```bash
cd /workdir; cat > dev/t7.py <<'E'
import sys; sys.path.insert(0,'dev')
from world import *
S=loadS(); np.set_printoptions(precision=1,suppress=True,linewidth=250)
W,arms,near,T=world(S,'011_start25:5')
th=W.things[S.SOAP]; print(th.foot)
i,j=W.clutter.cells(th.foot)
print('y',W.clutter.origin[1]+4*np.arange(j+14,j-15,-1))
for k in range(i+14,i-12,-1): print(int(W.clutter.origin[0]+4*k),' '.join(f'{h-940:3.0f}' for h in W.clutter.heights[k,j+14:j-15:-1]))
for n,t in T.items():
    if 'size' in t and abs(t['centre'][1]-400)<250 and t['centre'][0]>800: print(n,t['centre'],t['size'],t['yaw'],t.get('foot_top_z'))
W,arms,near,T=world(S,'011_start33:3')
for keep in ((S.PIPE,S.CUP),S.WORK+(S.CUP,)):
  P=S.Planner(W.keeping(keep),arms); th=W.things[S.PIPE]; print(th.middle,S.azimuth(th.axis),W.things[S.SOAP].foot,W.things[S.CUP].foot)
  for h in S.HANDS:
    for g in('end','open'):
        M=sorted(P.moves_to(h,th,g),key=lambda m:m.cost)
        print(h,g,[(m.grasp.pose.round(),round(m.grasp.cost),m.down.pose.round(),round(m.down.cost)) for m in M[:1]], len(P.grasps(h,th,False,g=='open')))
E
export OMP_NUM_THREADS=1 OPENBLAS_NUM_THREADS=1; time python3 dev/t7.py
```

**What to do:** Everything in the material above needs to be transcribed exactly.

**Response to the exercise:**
```bash
cd /workdir; cat > dev/t7.py <<'E'
import sys; sys.path.insert(0,'dev')
from world import *
S=loadS(); np.set_printoptions(precision=1,suppress=True,linewidth=250)
W,arms,near,T=world(S,'011_start25:5')
th=W.things[S.SOAP]; print(th.foot)
i,j=W.clutter.cells(th.foot)
print('y',W.clutter.origin[1]+4*np.arange(j+14,j-15,-1))
for k in range(i+14,i-12,-1): print(int(W.clutter.origin[0]+4*k),' '.join(f'{h-940:3.0f}' for h in W.clutter.heights[k,j+14:j-15:-1]))
for n,t in T.items():
    if 'size' in t and abs(t['centre'][1]-400)<250 and t['centre'][0]>800: print(n,t['centre'],t['size'],t['yaw'],t.get('foot_top_z'))
W,arms,near,T=world(S,'011_start33:3')
for keep in ((S.PIPE,S.CUP),S.WORK+(S.CUP,)):
  P=S.Planner(W.keeping(keep),arms); th=W.things[S.PIPE]; print(th.middle,S.azimuth(th.axis),W.things[S.SOAP].foot,W.things[S.CUP].foot)
  for h in S.HANDS:
    for g in('end','open'):
        M=sorted(P.moves_to(h,th,g),key=lambda m:m.cost)
        print(h,g,[(m.grasp.pose.round(),round(m.grasp.cost),m.down.pose.round(),round(m.down.cost)) for m in M[:1]], len(P.grasps(h,th,False,g=='open')))
E
export OMP_NUM_THREADS=1 OPENBLAS_NUM_THREADS=1; time python3 dev/t7.py
```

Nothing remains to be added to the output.